Kyoung-Seog Lee (POSTECH, Korea)
May 24 (Fri), 2024, 11:30-13:00 (Korea time, UTC+9)
in person, KIAS 1424
title: An introduction to moduli spaces of vector bundles on an algebraic curve
abstract:
Moduli spaces of vector bundles on an algebraic curve are fundamental objects in modern mathematics. They play important roles in many areas of mathematics, e.g., algebraic geometry, differential geometry, mathematical physics, number theory, topology to name a few. In this introductory talk, I will briefly review the history of the subject and discuss how the moduli spaces of vector bundles (and their variants) appear in several different fields of mathematics.
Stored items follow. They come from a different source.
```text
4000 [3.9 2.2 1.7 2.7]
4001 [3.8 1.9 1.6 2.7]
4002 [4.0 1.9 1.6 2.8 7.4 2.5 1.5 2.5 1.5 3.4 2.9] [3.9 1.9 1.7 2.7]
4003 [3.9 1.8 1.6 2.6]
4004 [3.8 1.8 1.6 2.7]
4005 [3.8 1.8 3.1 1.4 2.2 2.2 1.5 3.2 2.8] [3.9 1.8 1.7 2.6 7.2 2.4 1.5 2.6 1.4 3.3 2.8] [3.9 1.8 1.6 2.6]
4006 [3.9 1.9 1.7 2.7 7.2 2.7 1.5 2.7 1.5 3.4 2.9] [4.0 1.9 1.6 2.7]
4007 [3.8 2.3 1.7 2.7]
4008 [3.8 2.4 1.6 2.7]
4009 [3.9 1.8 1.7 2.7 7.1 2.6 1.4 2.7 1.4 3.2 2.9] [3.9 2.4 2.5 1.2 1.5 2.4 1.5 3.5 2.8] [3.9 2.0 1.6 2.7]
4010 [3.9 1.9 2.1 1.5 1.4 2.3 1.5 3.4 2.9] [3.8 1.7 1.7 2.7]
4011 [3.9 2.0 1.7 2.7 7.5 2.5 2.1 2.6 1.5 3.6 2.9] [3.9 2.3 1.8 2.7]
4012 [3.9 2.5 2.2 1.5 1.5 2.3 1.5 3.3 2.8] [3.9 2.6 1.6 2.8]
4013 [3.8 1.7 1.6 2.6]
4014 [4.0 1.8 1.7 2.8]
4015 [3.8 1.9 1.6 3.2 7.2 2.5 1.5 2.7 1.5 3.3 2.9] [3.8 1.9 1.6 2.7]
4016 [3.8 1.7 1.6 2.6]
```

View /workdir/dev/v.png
Dmitriy Voloshyn (Institute for Basic Science - Center for Geometry and Physics (IBS-CGP), Korea)
May 3 (Fri), 2024, 10:30-12:00 (Korea time, UTC+9)
in person, KIAS 1423 (also broadcasted by Zoom)
recorded video: https://youtu.be/Ddvv5glu0qw
title: Cluster algebras and Poisson geometry
abstract:
Cluster algebras are commutative rings with distinguished sets of generators characterized by a remarkable combinatorial structure. Discovered by S. Fomin and A. Zelevinsky in the early 2000s, these algebraic structures have found applications across diverse mathematical fields, including integrable systems, total positivity, Teichmüller theory, Poisson geometry, knot theory and mathematical physics.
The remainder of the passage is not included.